主にリスティング広告(Facebook広告なども一部)の運用を中心に、クライアント企業の課題を著者たちが解決していった経験をベースに、ケーススタディを紹介しています。
1冊目・2冊目が、初心者・初級者も分かりやすく読める本とするならば、この本は実務をひととおり経験して、課題にぶつかったことがある中級者・上級者向けもかもしれません。

 

 

 

「コンバージョンユーザーの類似リストの作成」や「動的検索広告の導入」といったツール・手法によってアカウントを改善した例から、リピートの分析や目標CPAの設定など含めマーケティング全体を再建していった過程まで描かれています。

 

たとえばECサイトでは、次のような事例が紹介されています。

 

・化粧品ECサイト:目標CPAを、LTVにもとづいて算出し直した事例
「CPAが高いほど、1年間の平均購入金額が大きくなっていた」リピート購入を検証して分かった傾向
・ROAS(LTVベース)で運用して、サイトの売上が90%アップ

 

・ニッチキーワードの追加で、平均CPCが24%ダウン・CTRが20%アップ
・競合分析によって訴求ポイントを見直し。
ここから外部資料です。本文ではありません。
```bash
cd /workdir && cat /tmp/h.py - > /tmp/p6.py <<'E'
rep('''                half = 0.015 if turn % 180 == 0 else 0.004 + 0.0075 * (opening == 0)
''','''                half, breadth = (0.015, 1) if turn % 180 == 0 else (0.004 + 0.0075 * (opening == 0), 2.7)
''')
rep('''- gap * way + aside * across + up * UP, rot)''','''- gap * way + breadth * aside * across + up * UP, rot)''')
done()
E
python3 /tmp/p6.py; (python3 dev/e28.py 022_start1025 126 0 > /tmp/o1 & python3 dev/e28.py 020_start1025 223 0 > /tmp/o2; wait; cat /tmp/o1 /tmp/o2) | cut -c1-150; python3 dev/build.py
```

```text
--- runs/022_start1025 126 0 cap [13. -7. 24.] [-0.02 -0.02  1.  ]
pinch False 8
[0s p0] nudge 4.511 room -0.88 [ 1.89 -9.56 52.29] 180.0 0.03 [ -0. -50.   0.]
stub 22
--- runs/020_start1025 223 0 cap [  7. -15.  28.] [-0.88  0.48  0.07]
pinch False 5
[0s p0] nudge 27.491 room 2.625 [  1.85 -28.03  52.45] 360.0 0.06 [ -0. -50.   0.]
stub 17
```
広告文を見直して平均CTRが1.5%→2.0%へ
赤字のお荷物サイトが撤退判定から1年間で黒字化、月商2400万円(2倍)を達成

 

・ CPAだけでなく、LTVを考慮したROASで広告効果を検証することに。大手企業で社内をどのように説得したか?
顧客データベースと広告CVデータを紐づけて、キーワードごとのリピート率を測定した方法
・リスティング広告経由の新規客で、リピート率が11%→15%ヘ

 

 

アカウント改善のために「どの指標に着目すべきか?」「インパクトが生まれやすい勘所は?」といった、単なるテクニックでない考え方を学べました。

 

ストーリー形式で、時にはクライアント担当者のパーソナリティや代理店側(著者)の喜びや落胆といった感情も交えて描写されているので、読んでいて飽きずに引き込まれていくのも特徴です。
「広告運用に行き詰まってしまった」「CPAが上がってきてしまって、打開策を探している」といった方には、きっと参考になるでしょう。